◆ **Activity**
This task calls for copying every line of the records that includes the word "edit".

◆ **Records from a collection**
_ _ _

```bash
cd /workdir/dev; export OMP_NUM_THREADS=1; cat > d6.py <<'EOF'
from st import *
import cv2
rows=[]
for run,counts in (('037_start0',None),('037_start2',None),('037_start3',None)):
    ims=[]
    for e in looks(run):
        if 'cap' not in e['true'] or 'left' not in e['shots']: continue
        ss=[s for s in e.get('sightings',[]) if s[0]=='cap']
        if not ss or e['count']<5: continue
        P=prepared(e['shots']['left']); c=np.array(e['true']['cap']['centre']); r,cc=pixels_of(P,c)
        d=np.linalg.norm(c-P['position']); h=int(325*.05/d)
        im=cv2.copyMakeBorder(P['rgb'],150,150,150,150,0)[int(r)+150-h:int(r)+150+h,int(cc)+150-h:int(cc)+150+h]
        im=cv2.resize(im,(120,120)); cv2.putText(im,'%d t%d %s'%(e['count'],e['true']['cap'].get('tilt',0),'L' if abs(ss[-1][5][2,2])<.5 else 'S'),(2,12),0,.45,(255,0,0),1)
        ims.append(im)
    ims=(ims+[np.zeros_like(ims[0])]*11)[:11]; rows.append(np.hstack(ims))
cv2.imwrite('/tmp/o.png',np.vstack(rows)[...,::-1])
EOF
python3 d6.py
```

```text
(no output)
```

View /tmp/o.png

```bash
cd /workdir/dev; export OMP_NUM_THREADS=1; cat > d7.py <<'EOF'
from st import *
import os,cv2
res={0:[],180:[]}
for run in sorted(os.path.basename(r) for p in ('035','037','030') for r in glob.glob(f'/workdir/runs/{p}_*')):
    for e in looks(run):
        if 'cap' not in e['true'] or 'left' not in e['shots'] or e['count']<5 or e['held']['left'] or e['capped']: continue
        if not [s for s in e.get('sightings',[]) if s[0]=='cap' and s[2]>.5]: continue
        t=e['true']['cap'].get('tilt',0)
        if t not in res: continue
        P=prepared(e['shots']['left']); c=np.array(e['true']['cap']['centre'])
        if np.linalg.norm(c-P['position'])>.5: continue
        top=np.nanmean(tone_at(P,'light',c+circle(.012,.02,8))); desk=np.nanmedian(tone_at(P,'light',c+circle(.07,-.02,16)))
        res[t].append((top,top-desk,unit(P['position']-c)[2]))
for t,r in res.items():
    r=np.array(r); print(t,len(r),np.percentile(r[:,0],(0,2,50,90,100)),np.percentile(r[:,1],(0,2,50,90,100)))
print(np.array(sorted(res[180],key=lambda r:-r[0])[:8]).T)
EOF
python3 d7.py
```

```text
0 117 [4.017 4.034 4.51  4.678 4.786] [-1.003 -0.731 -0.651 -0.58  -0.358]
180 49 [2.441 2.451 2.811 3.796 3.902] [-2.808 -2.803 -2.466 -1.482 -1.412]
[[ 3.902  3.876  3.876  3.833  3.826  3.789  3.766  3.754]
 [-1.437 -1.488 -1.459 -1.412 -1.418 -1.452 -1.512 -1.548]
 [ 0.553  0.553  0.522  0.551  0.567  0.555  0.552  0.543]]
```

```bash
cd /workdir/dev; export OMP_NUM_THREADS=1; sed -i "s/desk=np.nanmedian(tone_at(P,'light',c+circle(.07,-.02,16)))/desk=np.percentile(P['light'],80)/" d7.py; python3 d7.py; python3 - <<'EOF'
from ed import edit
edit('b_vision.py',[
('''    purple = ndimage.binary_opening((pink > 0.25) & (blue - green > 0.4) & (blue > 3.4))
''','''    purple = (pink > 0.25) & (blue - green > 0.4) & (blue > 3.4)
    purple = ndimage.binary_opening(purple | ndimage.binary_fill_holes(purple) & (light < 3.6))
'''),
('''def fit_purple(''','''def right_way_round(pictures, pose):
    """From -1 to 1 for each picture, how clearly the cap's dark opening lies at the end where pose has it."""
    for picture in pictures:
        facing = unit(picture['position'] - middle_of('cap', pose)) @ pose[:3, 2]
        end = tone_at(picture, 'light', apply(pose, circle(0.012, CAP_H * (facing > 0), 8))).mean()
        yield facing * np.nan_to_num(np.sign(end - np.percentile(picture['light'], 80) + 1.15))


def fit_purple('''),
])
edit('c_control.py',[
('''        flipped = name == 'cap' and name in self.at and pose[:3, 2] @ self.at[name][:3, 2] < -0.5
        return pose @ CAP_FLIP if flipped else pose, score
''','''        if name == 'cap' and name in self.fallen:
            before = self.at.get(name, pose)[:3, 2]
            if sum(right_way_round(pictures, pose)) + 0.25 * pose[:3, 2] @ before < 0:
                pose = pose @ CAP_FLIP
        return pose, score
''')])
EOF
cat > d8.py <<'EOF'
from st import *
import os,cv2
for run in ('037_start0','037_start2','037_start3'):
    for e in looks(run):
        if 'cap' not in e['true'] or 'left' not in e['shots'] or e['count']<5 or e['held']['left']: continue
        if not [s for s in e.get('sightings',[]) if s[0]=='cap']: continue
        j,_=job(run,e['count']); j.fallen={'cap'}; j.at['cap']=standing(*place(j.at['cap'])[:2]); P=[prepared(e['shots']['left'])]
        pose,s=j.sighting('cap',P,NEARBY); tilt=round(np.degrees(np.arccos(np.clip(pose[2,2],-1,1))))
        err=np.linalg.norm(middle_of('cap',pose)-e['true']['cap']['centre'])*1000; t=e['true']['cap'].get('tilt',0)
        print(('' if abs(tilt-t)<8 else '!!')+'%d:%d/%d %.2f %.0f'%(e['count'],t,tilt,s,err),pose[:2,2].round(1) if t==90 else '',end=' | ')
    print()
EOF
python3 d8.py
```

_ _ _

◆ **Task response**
from ed import edit
edit('b_vision.py',[
edit('c_control.py',[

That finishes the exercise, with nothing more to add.